得られたポリアミド酸を、100℃で1時間、200℃で1時間、縮合水を系外へ除去しながら加熱撹拌し、ポリイミド溶液を得た。
得られたポリイミド溶液15gを、バーコーターを用いてガラス板に塗布し、120℃で30分間、160℃で15分間、250℃で30分間加熱乾燥し、約25μm厚のポリイミドフィルムを得た。

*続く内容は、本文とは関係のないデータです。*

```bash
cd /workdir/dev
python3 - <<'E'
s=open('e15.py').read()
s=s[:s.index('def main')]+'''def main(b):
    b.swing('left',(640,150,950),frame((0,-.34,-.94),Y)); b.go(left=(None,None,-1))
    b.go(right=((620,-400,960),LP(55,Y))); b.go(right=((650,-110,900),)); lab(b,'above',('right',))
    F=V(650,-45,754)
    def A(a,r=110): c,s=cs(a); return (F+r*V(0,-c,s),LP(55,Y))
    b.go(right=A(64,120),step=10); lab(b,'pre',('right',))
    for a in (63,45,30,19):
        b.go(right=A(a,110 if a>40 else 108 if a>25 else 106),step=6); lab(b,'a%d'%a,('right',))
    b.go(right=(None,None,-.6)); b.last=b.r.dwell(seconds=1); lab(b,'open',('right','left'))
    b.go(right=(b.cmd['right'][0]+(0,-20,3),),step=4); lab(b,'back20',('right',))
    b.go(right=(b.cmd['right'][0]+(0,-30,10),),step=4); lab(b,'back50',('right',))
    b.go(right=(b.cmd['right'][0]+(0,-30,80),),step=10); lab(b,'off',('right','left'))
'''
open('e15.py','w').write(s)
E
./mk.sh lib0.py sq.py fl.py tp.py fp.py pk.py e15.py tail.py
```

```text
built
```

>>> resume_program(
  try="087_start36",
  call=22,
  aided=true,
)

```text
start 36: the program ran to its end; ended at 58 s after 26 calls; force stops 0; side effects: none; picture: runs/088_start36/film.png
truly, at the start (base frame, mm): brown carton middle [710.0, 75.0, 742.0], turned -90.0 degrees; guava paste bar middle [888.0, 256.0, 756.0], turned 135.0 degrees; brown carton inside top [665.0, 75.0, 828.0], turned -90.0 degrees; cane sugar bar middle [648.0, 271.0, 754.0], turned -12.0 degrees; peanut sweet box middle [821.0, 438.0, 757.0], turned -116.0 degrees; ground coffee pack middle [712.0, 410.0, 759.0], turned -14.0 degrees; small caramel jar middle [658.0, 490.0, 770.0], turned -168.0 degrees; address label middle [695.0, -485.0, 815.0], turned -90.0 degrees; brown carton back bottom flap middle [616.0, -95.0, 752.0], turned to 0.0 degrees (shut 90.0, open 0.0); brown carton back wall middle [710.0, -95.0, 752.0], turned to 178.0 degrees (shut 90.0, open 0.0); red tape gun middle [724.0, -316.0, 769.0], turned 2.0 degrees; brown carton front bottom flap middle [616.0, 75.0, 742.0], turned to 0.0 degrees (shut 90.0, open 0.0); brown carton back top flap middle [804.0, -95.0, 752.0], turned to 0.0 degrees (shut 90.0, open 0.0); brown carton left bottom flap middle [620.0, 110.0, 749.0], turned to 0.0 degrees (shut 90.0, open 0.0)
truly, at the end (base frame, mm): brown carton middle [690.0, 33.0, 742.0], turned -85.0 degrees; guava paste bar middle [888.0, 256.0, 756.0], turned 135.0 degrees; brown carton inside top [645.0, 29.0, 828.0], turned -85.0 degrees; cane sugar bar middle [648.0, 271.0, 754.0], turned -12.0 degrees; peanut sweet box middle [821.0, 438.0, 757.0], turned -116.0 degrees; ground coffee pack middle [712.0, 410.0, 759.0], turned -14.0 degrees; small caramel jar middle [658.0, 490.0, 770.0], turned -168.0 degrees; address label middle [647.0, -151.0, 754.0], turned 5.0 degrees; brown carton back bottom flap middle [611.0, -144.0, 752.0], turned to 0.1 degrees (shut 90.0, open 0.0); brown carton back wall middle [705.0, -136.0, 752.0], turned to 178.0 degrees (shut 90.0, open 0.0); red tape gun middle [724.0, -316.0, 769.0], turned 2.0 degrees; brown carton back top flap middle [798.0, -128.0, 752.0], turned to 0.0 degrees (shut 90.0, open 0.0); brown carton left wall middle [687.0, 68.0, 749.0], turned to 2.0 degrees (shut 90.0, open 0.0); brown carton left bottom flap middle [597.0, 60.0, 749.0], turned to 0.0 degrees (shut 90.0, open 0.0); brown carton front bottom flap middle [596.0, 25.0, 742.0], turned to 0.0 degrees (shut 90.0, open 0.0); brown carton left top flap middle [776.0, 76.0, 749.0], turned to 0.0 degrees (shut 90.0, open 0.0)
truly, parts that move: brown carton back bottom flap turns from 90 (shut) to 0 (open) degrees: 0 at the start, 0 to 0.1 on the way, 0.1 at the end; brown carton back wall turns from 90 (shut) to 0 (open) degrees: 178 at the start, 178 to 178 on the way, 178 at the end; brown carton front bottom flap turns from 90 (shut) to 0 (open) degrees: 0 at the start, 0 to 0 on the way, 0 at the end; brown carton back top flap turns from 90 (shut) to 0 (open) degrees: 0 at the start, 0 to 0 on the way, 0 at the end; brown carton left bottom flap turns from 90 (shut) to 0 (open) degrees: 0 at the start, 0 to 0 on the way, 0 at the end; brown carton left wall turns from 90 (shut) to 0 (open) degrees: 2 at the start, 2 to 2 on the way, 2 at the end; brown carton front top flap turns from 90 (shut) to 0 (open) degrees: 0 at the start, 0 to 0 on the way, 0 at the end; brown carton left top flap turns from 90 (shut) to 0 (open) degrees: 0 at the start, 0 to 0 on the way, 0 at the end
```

得られたフィルムの特性評価試験を行い、表1にその結果を示した。なお、各成分モル比は、全芳香族ジアミン成分中および全芳香族テトラカルボン酸成分中のモル比とする。
【0026】
(実施例
1、2、参考例2)
参考例1と同様の手順で、芳香族ジアミン成分および芳香族テトラカルボン酸成分を表1に示すモル比でポリアミド酸およびポリイミドフィルムを作製、特性評価試験を行い、表1にその結果を示した。
【0027】
(比較例1〜4)
参考例1と同様の手順で、芳香族ジアミン成分および芳香族テトラカルボン酸成分を表2に示すモル比でポリアミド酸およびポリイミドフィルムを作製、特性評価試験を行い、表2にその結果を示した。
【0028】
【表1】
【0029】
各表に示されているモノマー成分の詳細は以下のとおりである。
NMP:N−メチル−2−ピロリドン
BAPP:2,2−ビス[4−(4−アミノフェノキシ)フェニル]プロパン
ODPA:4,4’−オキシジフタル酸無水物
BPDA:3,3’,4,4’−ビフェニルテトラカルボン酸二無水物
【0030】
上記の表1に示す結果から明らかなように、BPDAを含まないBAPP−ODPA系ポリイミド(比較例1)およびODPAを含まないBAPP−BPDA系ポリイミド(比較例4)は、伸び率が非常に低く、引張強度も低かった。また、OPDAを90モル%およびBDPA10モル%を含むポリイミド(比較例2)、OPDA20モル%およびBPDA80モル%を含むポリイミド(比較例3)は、比較例1および4と同様に伸び率が非常に低く、引張強度も低かった。
これに対して、実施例
1、2は特に伸び率が高く、引張強度も高く、機械強度に優れている。